‘JUST CAUSE’: UNDERSTANDING UNILATERAL TERMINATION OF FOOTBALL CONTRACTS UNDER FIFA JURISPRUDENCE
Updated: Jul 9, 2020
The post has been authored by Angad Singh Makkar.
Angad is a final-year student of the BA. LL.B. course at OP Jindal Global University. He is an avid football and basketball supporter and has channelled this passion for sports law research and publications during his time in law school.
Besides the dazzling tricks, smooth passes and powerful shots on the field that mesmerize millions of viewers, the world of football is equally riveting off the field. This is due to the frequency of player movement (from one club to another) and the ever-changing dynamics of the contractual relationships between players and clubs (the employees and the employers respectively).
Though the fundamental tenets of contract law continue to govern contracts between players and clubs, FIFA’s Regulations on the Status and Transfer of Players (“RSTP”) also puts forth certain contractual rules that are unique in their application to these stakeholders in football.
To illuminate, Article 13 of the RSTP states that “a contract between a professional and a club may only be terminated upon expiry of the term of the contract or by mutual agreement.” However, this is followed by Article 14, which acts as an exception to Article 13 insofar as it sanctions either party to unilaterally rescind a contract without consequences (i.e. payment of compensation or imposition of sporting sanctions) where there is a ‘just cause’.

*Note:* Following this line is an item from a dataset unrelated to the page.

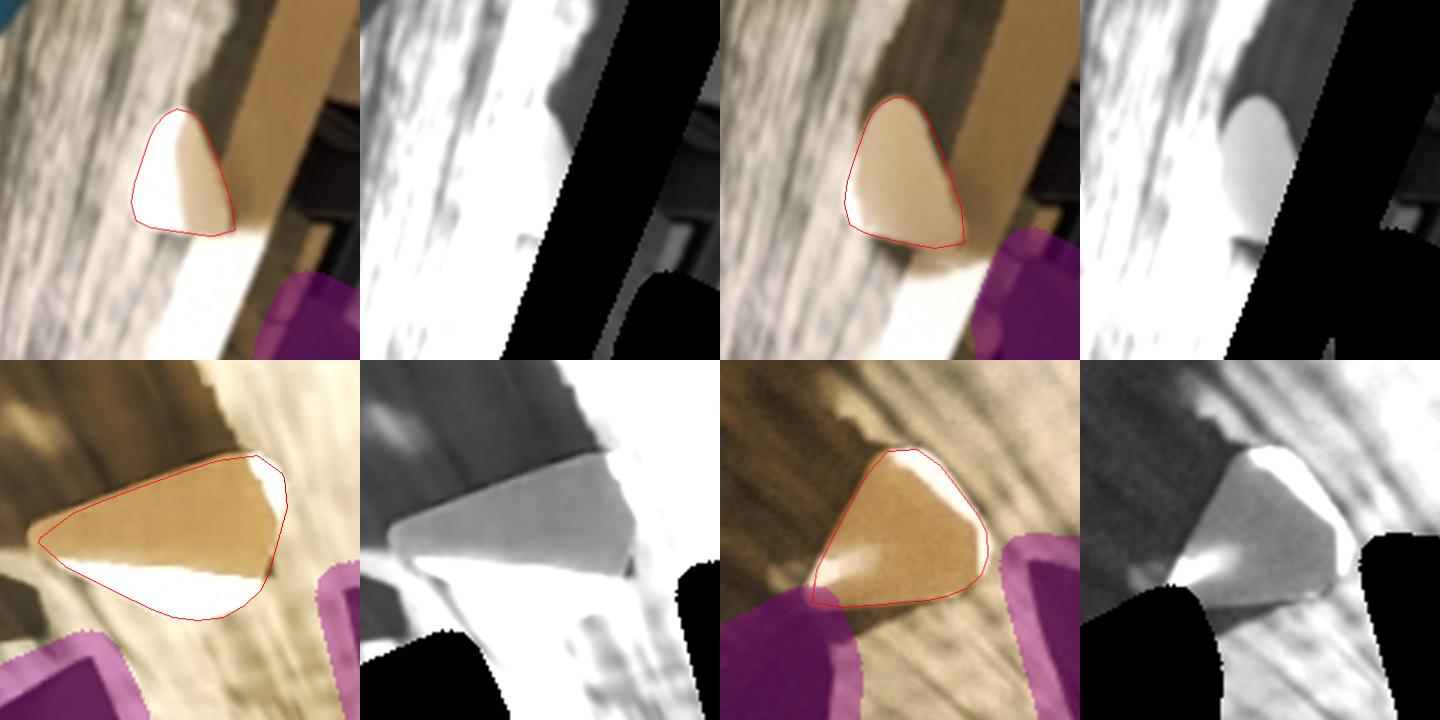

This ensures that parties to a football contract generally respect and observe the terms of such a contract, but at the same time retain the freedom to terminate a contract if a side can prove that it has been subject to severely unjust treatment in one form or another.
WHAT IS ‘JUST CAUSE’?
The RSTP does not provide or specify a comprehensive definition of ‘just cause’, with Article 14 bis (pertaining to ‘just cause for outstanding salaries’) serving as the only explicit indicator as to what could constitute ‘just cause’. Accordingly, the term has been primarily interpreted and understood through the plethora of decisions taken by the FIFA Dispute Resolution Chamber (“DRC”) in respect to issues centred on ‘just cause’. Essentially, what constitutes ‘just cause’ depends upon the facts, circumstances, and merits of a particular case.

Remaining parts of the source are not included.